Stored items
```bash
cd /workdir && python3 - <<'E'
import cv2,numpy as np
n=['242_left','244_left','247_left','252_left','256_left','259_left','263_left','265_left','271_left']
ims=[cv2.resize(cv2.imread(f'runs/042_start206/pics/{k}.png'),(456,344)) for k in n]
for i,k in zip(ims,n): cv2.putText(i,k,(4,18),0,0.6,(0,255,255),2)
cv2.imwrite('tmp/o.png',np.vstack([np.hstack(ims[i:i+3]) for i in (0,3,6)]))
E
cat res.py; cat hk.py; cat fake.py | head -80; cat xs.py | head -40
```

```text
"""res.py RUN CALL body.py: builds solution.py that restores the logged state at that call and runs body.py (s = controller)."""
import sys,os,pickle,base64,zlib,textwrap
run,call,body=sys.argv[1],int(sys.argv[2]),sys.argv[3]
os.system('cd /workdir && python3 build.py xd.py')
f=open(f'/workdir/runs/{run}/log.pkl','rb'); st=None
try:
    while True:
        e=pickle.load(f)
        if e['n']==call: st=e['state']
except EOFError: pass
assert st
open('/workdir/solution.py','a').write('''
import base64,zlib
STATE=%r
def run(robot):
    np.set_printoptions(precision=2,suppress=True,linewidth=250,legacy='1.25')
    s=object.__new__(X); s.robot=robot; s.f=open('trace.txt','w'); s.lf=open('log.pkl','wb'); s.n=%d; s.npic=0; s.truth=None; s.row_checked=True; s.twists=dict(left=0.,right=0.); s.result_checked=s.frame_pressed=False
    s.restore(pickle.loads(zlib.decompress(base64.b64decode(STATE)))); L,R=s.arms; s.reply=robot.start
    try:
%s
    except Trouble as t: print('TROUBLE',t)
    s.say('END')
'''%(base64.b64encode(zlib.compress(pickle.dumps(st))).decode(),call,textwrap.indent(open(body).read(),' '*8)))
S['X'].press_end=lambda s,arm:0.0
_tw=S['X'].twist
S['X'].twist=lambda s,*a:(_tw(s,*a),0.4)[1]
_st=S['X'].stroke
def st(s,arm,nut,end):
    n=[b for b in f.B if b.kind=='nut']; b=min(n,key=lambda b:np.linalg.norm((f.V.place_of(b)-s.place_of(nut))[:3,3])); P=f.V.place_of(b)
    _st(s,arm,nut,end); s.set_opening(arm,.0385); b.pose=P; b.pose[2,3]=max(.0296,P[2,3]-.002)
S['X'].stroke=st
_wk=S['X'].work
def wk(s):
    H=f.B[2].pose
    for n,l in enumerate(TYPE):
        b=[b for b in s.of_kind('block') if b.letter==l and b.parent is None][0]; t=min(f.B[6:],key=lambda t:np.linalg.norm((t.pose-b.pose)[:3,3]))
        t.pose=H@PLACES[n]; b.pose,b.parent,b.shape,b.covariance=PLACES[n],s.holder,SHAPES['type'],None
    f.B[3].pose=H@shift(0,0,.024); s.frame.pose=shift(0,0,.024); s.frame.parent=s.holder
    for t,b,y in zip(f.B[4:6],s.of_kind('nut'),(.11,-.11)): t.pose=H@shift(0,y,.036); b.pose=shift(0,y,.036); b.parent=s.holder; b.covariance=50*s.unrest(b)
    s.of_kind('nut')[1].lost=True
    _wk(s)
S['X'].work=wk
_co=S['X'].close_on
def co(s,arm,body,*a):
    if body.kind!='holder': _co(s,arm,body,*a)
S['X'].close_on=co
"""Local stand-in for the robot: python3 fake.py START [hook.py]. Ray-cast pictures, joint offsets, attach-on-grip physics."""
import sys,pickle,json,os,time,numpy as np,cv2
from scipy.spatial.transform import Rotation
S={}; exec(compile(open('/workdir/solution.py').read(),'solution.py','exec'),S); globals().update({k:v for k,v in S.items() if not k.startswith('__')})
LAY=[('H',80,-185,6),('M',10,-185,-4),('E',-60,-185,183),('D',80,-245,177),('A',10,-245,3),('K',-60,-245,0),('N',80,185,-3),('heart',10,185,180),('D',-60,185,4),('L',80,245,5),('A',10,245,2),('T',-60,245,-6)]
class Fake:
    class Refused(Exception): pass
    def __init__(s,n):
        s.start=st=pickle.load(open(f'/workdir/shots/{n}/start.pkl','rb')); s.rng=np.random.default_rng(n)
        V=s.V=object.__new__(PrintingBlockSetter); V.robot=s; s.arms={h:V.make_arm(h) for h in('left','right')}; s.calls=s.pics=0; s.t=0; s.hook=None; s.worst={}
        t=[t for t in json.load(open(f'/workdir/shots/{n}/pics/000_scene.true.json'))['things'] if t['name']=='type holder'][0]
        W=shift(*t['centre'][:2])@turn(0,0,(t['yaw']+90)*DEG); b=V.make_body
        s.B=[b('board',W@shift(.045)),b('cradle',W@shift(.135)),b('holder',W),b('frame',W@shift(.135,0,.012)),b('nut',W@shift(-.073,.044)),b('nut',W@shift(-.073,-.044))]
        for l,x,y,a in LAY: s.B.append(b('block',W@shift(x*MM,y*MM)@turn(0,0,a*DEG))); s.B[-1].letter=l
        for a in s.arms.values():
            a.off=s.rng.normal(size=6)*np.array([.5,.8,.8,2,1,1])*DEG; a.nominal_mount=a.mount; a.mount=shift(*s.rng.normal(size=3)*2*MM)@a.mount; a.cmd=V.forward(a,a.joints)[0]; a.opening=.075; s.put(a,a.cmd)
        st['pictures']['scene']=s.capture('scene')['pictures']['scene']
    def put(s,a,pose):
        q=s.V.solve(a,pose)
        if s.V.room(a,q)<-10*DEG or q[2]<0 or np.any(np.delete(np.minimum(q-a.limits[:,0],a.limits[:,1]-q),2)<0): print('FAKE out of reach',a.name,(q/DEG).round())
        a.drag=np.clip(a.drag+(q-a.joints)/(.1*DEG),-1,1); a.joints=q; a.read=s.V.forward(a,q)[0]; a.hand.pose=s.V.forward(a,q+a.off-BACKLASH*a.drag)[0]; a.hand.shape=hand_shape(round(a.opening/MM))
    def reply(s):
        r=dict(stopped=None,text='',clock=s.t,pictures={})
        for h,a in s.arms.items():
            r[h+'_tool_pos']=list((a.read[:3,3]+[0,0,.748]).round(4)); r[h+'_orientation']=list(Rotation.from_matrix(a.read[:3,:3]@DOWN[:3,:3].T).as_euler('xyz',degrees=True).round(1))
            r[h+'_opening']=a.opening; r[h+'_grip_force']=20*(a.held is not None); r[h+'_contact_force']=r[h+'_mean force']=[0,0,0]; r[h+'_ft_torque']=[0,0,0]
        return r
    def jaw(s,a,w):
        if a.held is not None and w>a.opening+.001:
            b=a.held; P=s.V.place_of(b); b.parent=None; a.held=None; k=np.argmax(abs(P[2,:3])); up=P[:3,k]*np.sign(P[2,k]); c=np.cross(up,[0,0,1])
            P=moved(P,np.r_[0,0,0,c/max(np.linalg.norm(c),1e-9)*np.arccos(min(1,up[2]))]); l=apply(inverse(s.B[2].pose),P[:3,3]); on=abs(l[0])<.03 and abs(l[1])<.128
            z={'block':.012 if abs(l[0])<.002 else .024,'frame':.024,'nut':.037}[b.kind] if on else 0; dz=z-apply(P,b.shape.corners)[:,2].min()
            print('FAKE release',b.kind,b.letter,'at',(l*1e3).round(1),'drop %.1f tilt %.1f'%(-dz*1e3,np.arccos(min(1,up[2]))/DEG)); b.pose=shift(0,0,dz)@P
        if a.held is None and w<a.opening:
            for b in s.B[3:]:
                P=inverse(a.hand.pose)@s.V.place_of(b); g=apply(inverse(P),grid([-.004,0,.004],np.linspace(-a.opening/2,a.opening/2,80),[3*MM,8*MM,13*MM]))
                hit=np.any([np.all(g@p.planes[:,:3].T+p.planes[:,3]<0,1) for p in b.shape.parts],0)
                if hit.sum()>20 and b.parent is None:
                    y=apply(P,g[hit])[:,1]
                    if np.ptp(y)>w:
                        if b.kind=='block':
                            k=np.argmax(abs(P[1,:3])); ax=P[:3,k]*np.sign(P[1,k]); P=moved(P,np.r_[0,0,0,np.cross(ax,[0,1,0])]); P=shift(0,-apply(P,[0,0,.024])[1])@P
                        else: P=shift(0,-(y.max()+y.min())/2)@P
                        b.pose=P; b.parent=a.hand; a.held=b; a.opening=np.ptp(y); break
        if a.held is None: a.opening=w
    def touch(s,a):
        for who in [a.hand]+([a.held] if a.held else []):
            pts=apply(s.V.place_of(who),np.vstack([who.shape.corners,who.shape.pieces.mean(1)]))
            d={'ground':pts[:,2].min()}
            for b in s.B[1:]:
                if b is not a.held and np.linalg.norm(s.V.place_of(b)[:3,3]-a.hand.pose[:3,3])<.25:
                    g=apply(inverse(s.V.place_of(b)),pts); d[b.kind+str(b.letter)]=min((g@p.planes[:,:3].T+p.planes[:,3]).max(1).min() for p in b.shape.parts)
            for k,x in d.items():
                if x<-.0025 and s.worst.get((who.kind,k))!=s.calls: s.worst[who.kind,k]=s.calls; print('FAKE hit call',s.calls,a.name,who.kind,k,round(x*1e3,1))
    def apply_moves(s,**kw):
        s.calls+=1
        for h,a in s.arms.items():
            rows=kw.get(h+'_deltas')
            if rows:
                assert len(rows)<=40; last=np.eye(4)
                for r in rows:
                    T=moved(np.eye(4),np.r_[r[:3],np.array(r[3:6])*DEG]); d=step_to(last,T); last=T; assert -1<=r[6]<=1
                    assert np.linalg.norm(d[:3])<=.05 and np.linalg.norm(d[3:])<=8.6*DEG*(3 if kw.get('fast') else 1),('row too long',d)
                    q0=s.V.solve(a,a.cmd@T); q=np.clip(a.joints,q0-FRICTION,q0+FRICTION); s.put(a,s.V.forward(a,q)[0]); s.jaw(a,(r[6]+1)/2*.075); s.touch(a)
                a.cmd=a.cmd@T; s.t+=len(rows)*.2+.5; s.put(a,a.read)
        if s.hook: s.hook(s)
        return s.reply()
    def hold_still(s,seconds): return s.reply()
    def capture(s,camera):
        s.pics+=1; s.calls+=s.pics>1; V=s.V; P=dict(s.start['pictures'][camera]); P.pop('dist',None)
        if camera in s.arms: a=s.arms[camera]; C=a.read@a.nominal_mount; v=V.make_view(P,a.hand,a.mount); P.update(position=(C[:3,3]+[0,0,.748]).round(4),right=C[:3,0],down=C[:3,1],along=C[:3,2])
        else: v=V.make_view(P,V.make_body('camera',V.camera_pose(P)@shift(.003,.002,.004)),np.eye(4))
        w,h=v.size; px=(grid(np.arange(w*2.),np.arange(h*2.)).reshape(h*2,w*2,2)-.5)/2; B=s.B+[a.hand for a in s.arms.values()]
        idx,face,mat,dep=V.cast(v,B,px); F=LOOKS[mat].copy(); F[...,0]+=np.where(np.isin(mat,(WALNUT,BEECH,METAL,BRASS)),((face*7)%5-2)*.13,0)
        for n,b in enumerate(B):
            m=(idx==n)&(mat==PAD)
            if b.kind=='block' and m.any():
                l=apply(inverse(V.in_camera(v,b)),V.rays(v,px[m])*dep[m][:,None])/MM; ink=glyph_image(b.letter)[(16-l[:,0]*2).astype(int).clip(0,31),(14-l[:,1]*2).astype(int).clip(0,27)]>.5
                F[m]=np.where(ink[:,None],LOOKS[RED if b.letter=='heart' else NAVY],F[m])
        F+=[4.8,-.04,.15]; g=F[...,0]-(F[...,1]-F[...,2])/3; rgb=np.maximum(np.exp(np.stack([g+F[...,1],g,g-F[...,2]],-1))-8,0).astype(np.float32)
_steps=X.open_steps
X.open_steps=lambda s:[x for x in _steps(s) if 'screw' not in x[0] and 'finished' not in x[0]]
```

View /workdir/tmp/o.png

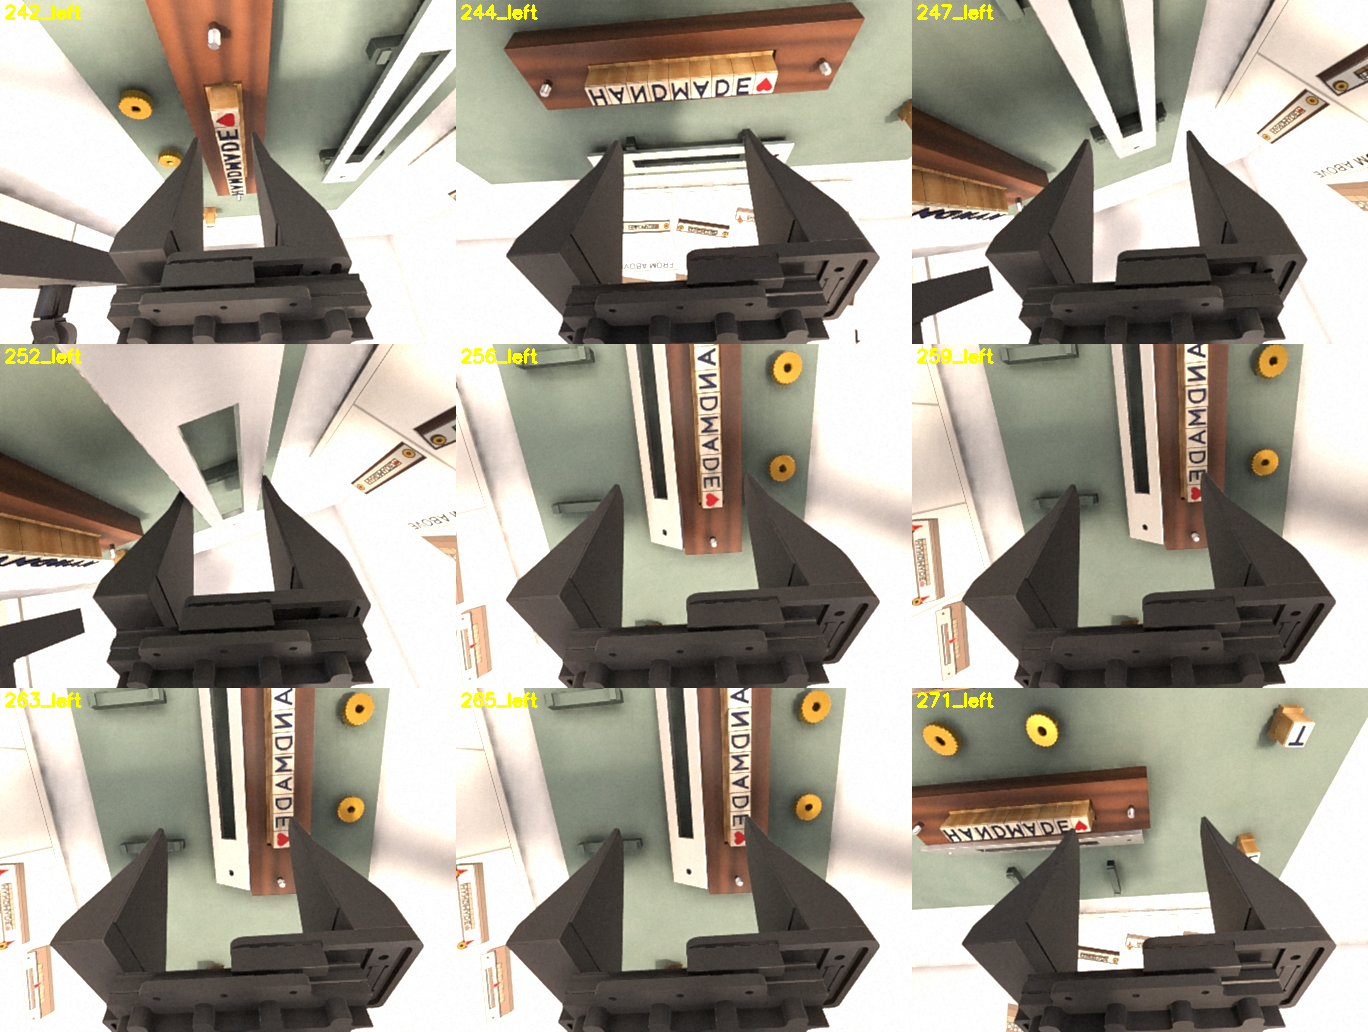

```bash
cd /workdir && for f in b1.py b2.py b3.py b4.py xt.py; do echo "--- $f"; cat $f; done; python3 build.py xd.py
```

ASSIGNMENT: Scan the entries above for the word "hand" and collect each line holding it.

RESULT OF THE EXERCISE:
        a.drag=np.clip(a.drag+(q-a.joints)/(.1*DEG),-1,1); a.joints=q; a.read=s.V.forward(a,q)[0]; a.hand.pose=s.V.forward(a,q+a.off-BACKLASH*a.drag)[0]; a.hand.shape=hand_shape(round(a.opening/MM))
                P=inverse(a.hand.pose)@s.V.place_of(b); g=apply(inverse(P),grid([-.004,0,.004],np.linspace(-a.opening/2,a.opening/2,80),[3*MM,8*MM,13*MM]))
                        b.pose=P; b.parent=a.hand; a.held=b; a.opening=np.ptp(y); break
        for who in [a.hand]+([a.held] if a.held else []):
                if b is not a.held and np.linalg.norm(s.V.place_of(b)[:3,3]-a.hand.pose[:3,3])<.25:
        if camera in s.arms: a=s.arms[camera]; C=a.read@a.nominal_mount; v=V.make_view(P,a.hand,a.mount); P.update(position=(C[:3,3]+[0,0,.748]).round(4),right=C[:3,0],down=C[:3,1],along=C[:3,2])
        w,h=v.size; px=(grid(np.arange(w*2.),np.arange(h*2.)).reshape(h*2,w*2,2)-.5)/2; B=s.B+[a.hand for a in s.arms.values()]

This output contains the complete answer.